Study population and setting

This study includes 67 consecutive autopsies on SARS-CoV-2 positive patients performed at Mount Sinai Hospital between March 20 and April 29, 2020. Mount Sinai Hospital performs all autopsies for each of the seven hospitals in the Mount Sinai Health System in New York City. The study reports on lab values for 49 patients and autopsy findings specific to several organ systems: lungs (n=25), thoracic lymph node (n=11), heart (n=25), bone marrow (n=6), spleen (n=22), kidney (n=25), liver (n=22), gastrointestinal organs (n=20), brain (n=35).

Summary of Main Findings

The median age of patients was 69 years (range 34-94), with an average time from admission to death of 9.5 days (range 0-61).
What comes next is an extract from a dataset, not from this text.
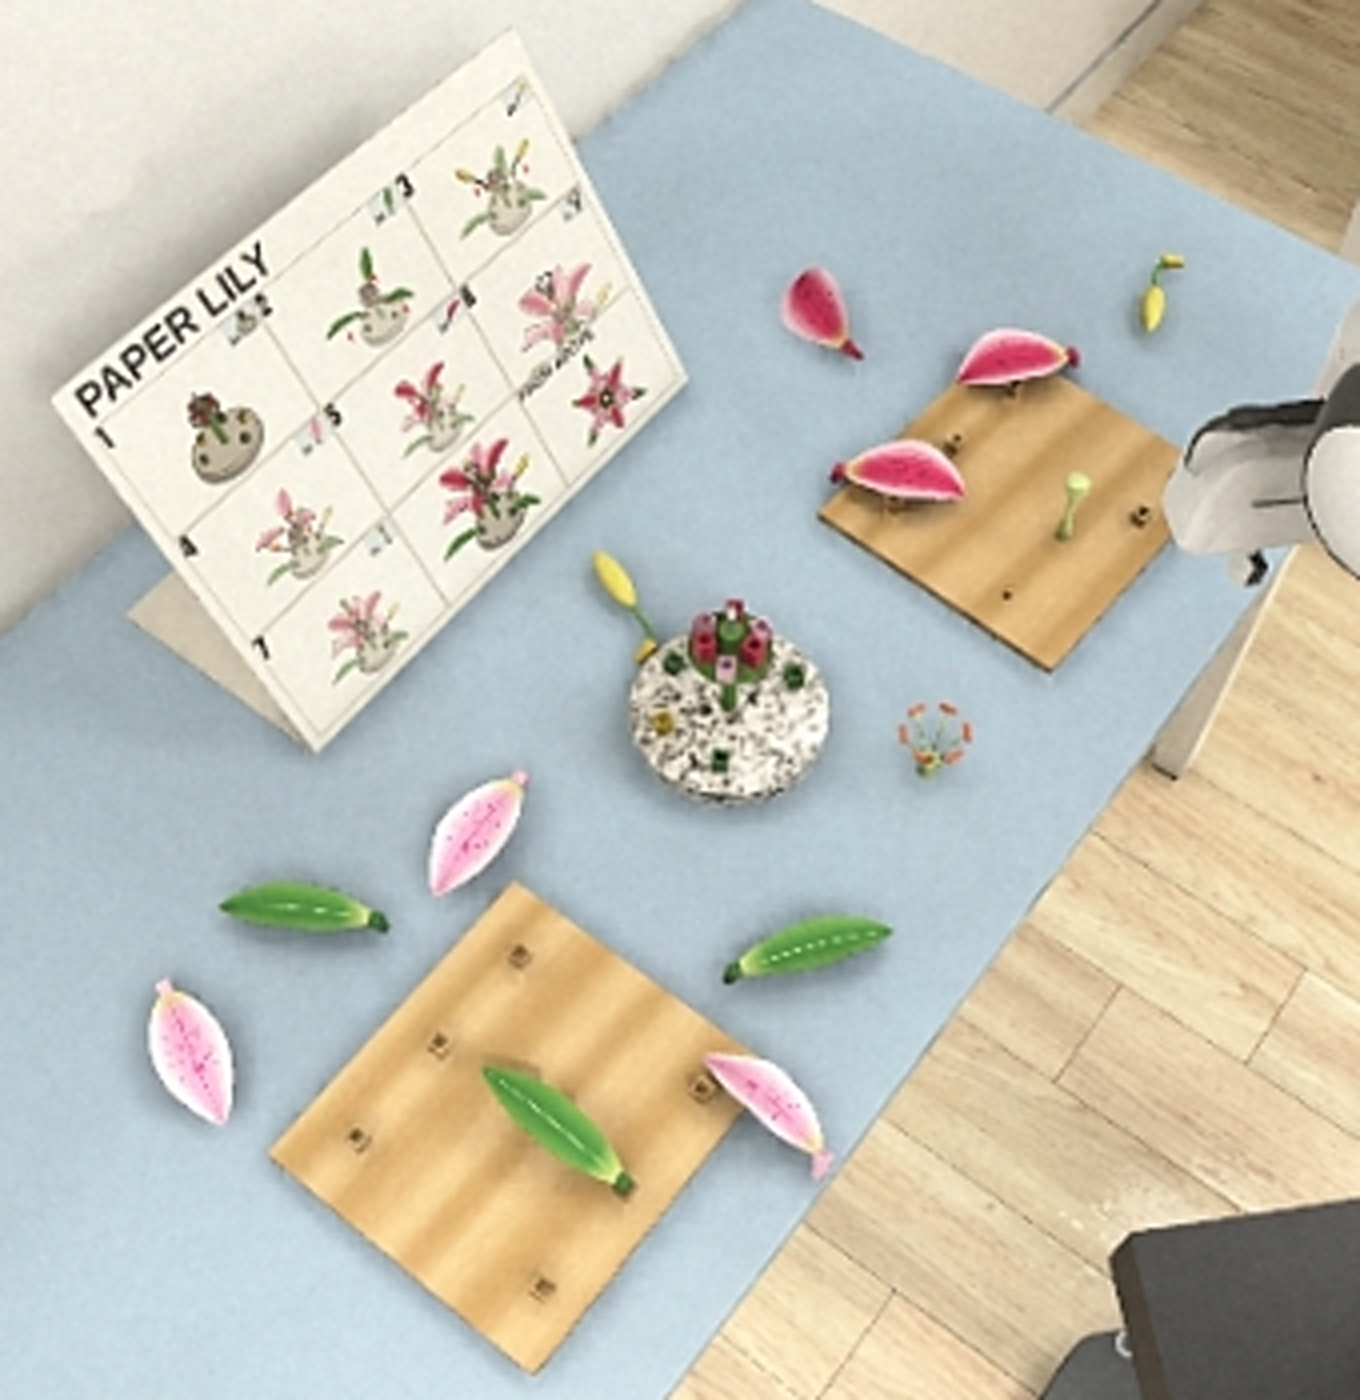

Levels of Inflammatory markers (i.e. ferritin, C-reactive protein, procalcitonin, and white blood cell count), d-dimer (despite 81% of patients receiving anticoagulation therapy), interleukin-6, interleukin-8, and TNFa were all higher than the reference levels. The predominant lung findings were diffuse alveolar damage in 22/25 cases and aggregates/thrombi of medium-sized arteries, arterioles, and capillaries in 23/25 cases. Microthrombi were present in several other organ systems, including the brain, lymph, heart, and liver. Endothelial dysfunction was also common, evidenced by high levels of ACE2 expression in lung and brain parenchymal capillaries. Presence of hemophagocytic histiocytes found in lymph nodes, spleen, bone marrow, heart, and liver support previous conjectures about macrophage activation syndrome in COVID-19 patients.

Study Strengths

Compared to existing autopsy studies, the sample size is relatively large (though varies by organ system). The autopsies include comprehensive laboratory and imaging analyses.

Limitations

The clinical and demographic characteristics of patients with available tissue for each autopsy is not available. Autopsy findings were not linked to clinical characteristics. The study includes only adult patients, so findings cannot be generalized to children or adolescents, who may have different disease presentations.

Value added

The is the largest autopsy study to date with data on several major organ systems, suggesting potential mechanisms for some of the more puzzling clinical symptoms in patients with severe COVID-19 disease.